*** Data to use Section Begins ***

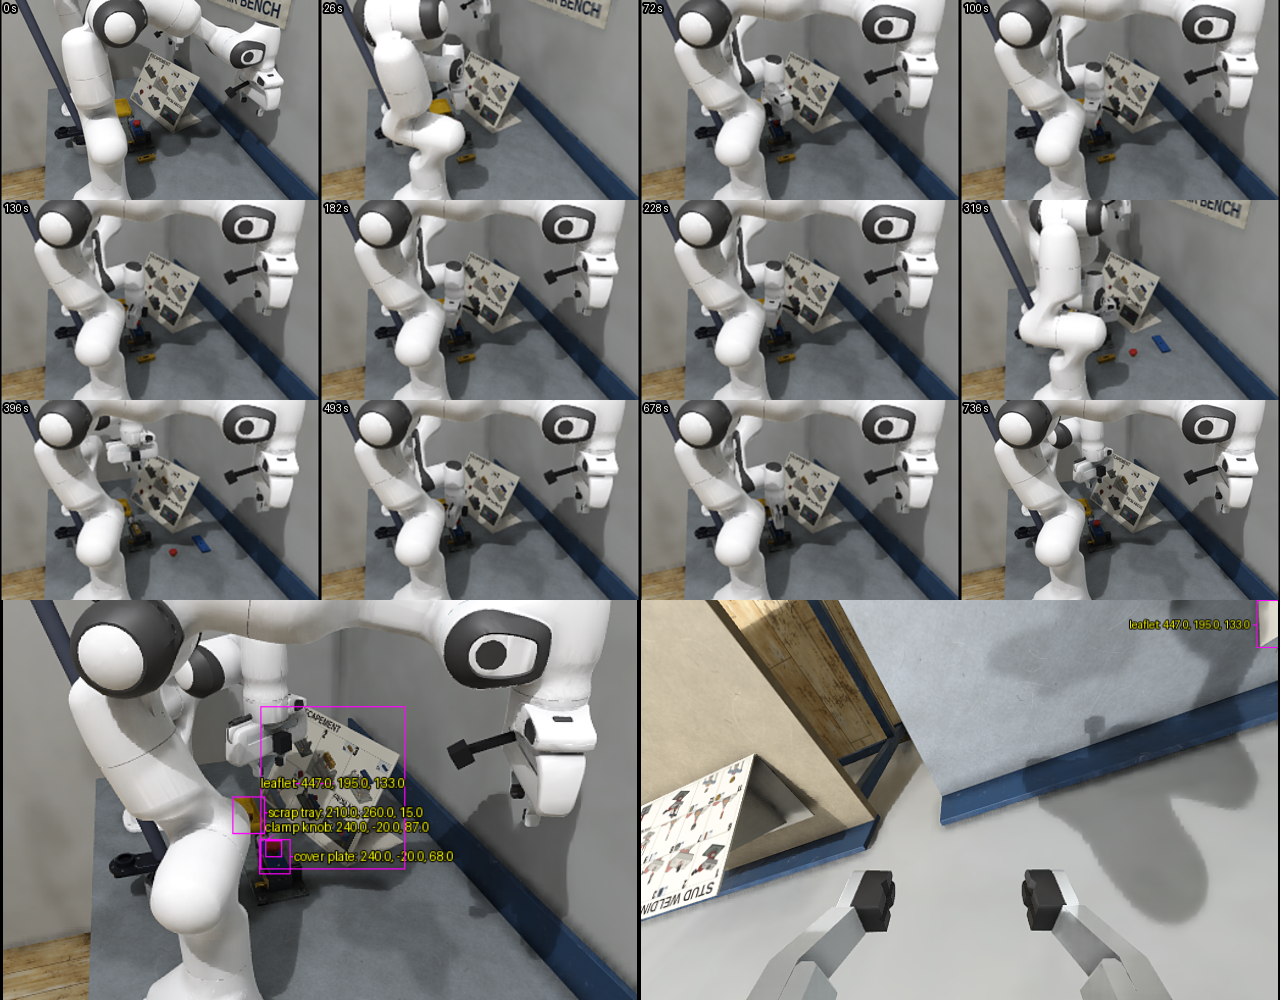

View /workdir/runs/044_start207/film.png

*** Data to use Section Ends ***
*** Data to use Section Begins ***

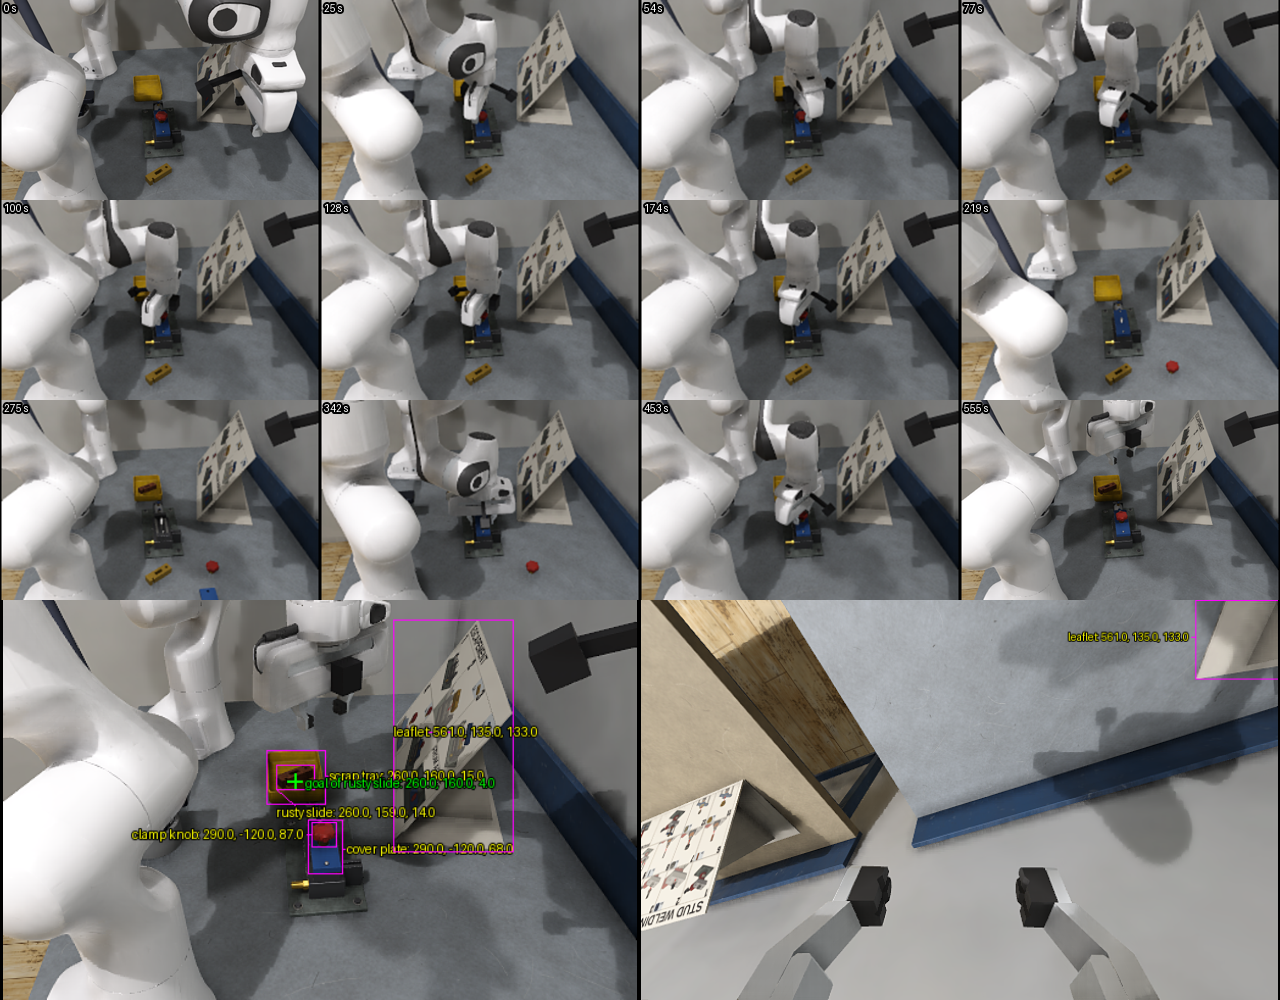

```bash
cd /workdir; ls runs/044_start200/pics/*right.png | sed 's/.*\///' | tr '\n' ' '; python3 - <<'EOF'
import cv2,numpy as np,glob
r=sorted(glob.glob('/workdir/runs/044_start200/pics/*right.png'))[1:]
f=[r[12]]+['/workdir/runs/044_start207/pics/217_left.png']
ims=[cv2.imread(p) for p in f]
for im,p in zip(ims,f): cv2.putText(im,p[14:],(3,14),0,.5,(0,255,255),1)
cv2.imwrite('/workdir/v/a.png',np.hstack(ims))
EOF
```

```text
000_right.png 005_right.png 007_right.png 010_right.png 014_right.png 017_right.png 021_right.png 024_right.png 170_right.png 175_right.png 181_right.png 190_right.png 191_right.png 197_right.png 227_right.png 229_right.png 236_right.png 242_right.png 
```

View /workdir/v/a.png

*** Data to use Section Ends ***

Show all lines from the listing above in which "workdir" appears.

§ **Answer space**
View /workdir/runs/044_start207/film.png
cd /workdir; ls runs/044_start200/pics/*right.png | sed 's/.*\///' | tr '\n' ' '; python3 - <<'EOF'
r=sorted(glob.glob('/workdir/runs/044_start200/pics/*right.png'))[1:]
f=[r[12]]+['/workdir/runs/044_start207/pics/217_left.png']
cv2.imwrite('/workdir/v/a.png',np.hstack(ims))
View /workdir/v/a.png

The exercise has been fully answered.